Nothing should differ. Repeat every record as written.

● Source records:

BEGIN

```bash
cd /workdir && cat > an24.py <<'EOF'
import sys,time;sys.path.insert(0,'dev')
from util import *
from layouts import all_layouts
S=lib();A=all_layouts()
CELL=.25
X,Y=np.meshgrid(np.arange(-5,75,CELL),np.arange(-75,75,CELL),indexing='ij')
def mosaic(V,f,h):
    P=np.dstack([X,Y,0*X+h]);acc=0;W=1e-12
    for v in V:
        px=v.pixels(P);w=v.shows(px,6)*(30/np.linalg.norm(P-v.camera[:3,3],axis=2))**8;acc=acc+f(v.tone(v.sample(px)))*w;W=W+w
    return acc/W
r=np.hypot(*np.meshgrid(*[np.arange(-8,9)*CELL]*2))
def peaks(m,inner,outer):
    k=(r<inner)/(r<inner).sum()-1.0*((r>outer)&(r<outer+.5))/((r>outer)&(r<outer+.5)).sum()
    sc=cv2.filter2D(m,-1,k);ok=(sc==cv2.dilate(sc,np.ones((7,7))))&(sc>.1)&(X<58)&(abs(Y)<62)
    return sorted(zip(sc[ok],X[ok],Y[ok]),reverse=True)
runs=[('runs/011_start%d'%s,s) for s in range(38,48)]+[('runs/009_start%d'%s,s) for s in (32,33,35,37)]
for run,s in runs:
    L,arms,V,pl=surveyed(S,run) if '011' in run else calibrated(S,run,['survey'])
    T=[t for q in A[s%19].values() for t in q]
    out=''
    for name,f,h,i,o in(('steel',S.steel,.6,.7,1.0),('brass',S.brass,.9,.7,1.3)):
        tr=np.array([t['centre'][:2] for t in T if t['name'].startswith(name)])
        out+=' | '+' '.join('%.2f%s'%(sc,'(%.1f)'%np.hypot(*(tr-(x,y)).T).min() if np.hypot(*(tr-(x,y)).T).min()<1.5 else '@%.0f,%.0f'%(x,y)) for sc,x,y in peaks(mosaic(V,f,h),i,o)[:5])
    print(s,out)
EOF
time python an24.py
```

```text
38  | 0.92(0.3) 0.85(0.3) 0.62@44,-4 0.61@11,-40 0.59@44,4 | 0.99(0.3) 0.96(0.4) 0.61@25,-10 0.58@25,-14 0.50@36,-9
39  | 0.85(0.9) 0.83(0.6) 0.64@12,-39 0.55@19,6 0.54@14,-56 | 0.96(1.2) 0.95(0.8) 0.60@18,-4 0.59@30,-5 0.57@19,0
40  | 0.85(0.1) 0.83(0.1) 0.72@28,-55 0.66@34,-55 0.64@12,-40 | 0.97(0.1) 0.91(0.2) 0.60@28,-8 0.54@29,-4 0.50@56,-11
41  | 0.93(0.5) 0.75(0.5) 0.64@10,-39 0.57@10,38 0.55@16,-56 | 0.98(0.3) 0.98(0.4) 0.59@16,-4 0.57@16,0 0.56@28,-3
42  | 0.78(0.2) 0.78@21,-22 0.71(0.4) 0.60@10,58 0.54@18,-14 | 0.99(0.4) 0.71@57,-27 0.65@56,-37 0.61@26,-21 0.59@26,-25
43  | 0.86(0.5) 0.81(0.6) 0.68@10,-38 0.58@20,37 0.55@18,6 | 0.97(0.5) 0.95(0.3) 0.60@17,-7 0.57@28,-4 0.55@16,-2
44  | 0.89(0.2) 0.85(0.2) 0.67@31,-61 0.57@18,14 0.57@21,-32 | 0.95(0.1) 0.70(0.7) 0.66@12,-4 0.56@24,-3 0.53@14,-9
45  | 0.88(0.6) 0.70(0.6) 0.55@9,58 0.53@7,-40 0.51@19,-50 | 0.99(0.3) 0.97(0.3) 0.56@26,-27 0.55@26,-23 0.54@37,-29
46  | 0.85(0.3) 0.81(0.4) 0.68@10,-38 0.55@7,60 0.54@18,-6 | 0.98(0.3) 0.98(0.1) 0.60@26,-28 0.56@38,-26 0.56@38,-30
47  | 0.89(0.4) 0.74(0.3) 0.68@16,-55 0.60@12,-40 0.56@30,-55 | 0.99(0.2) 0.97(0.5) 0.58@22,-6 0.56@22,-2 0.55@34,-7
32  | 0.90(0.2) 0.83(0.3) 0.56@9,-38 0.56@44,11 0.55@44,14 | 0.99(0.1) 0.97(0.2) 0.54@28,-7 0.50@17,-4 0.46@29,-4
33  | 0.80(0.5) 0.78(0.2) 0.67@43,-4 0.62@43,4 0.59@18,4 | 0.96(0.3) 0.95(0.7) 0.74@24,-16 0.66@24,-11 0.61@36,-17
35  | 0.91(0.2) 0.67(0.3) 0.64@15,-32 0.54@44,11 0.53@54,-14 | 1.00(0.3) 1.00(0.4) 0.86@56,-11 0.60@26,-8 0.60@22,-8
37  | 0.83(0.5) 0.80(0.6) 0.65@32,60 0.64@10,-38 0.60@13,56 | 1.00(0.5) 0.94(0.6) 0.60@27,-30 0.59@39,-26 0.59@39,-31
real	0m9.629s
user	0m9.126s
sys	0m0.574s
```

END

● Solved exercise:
```bash
cd /workdir && cat > an24.py <<'EOF'
import sys,time;sys.path.insert(0,'dev')
from util import *
from layouts import all_layouts
S=lib();A=all_layouts()
CELL=.25
X,Y=np.meshgrid(np.arange(-5,75,CELL),np.arange(-75,75,CELL),indexing='ij')
def mosaic(V,f,h):
    P=np.dstack([X,Y,0*X+h]);acc=0;W=1e-12
    for v in V:
        px=v.pixels(P);w=v.shows(px,6)*(30/np.linalg.norm(P-v.camera[:3,3],axis=2))**8;acc=acc+f(v.tone(v.sample(px)))*w;W=W+w
    return acc/W
r=np.hypot(*np.meshgrid(*[np.arange(-8,9)*CELL]*2))
def peaks(m,inner,outer):
    k=(r<inner)/(r<inner).sum()-1.0*((r>outer)&(r<outer+.5))/((r>outer)&(r<outer+.5)).sum()
    sc=cv2.filter2D(m,-1,k);ok=(sc==cv2.dilate(sc,np.ones((7,7))))&(sc>.1)&(X<58)&(abs(Y)<62)
    return sorted(zip(sc[ok],X[ok],Y[ok]),reverse=True)
runs=[('runs/011_start%d'%s,s) for s in range(38,48)]+[('runs/009_start%d'%s,s) for s in (32,33,35,37)]
for run,s in runs:
    L,arms,V,pl=surveyed(S,run) if '011' in run else calibrated(S,run,['survey'])
    T=[t for q in A[s%19].values() for t in q]
    out=''
    for name,f,h,i,o in(('steel',S.steel,.6,.7,1.0),('brass',S.brass,.9,.7,1.3)):
        tr=np.array([t['centre'][:2] for t in T if t['name'].startswith(name)])
        out+=' | '+' '.join('%.2f%s'%(sc,'(%.1f)'%np.hypot(*(tr-(x,y)).T).min() if np.hypot(*(tr-(x,y)).T).min()<1.5 else '@%.0f,%.0f'%(x,y)) for sc,x,y in peaks(mosaic(V,f,h),i,o)[:5])
    print(s,out)
EOF
time python an24.py
```

```text
38  | 0.92(0.3) 0.85(0.3) 0.62@44,-4 0.61@11,-40 0.59@44,4 | 0.99(0.3) 0.96(0.4) 0.61@25,-10 0.58@25,-14 0.50@36,-9
39  | 0.85(0.9) 0.83(0.6) 0.64@12,-39 0.55@19,6 0.54@14,-56 | 0.96(1.2) 0.95(0.8) 0.60@18,-4 0.59@30,-5 0.57@19,0
40  | 0.85(0.1) 0.83(0.1) 0.72@28,-55 0.66@34,-55 0.64@12,-40 | 0.97(0.1) 0.91(0.2) 0.60@28,-8 0.54@29,-4 0.50@56,-11
41  | 0.93(0.5) 0.75(0.5) 0.64@10,-39 0.57@10,38 0.55@16,-56 | 0.98(0.3) 0.98(0.4) 0.59@16,-4 0.57@16,0 0.56@28,-3
42  | 0.78(0.2) 0.78@21,-22 0.71(0.4) 0.60@10,58 0.54@18,-14 | 0.99(0.4) 0.71@57,-27 0.65@56,-37 0.61@26,-21 0.59@26,-25
43  | 0.86(0.5) 0.81(0.6) 0.68@10,-38 0.58@20,37 0.55@18,6 | 0.97(0.5) 0.95(0.3) 0.60@17,-7 0.57@28,-4 0.55@16,-2
44  | 0.89(0.2) 0.85(0.2) 0.67@31,-61 0.57@18,14 0.57@21,-32 | 0.95(0.1) 0.70(0.7) 0.66@12,-4 0.56@24,-3 0.53@14,-9
45  | 0.88(0.6) 0.70(0.6) 0.55@9,58 0.53@7,-40 0.51@19,-50 | 0.99(0.3) 0.97(0.3) 0.56@26,-27 0.55@26,-23 0.54@37,-29
46  | 0.85(0.3) 0.81(0.4) 0.68@10,-38 0.55@7,60 0.54@18,-6 | 0.98(0.3) 0.98(0.1) 0.60@26,-28 0.56@38,-26 0.56@38,-30
47  | 0.89(0.4) 0.74(0.3) 0.68@16,-55 0.60@12,-40 0.56@30,-55 | 0.99(0.2) 0.97(0.5) 0.58@22,-6 0.56@22,-2 0.55@34,-7
32  | 0.90(0.2) 0.83(0.3) 0.56@9,-38 0.56@44,11 0.55@44,14 | 0.99(0.1) 0.97(0.2) 0.54@28,-7 0.50@17,-4 0.46@29,-4
33  | 0.80(0.5) 0.78(0.2) 0.67@43,-4 0.62@43,4 0.59@18,4 | 0.96(0.3) 0.95(0.7) 0.74@24,-16 0.66@24,-11 0.61@36,-17
35  | 0.91(0.2) 0.67(0.3) 0.64@15,-32 0.54@44,11 0.53@54,-14 | 1.00(0.3) 1.00(0.4) 0.86@56,-11 0.60@26,-8 0.60@22,-8
37  | 0.83(0.5) 0.80(0.6) 0.65@32,60 0.64@10,-38 0.60@13,56 | 1.00(0.5) 0.94(0.6) 0.60@27,-30 0.59@39,-26 0.59@39,-31
real	0m9.629s
user	0m9.126s
sys	0m0.574s
```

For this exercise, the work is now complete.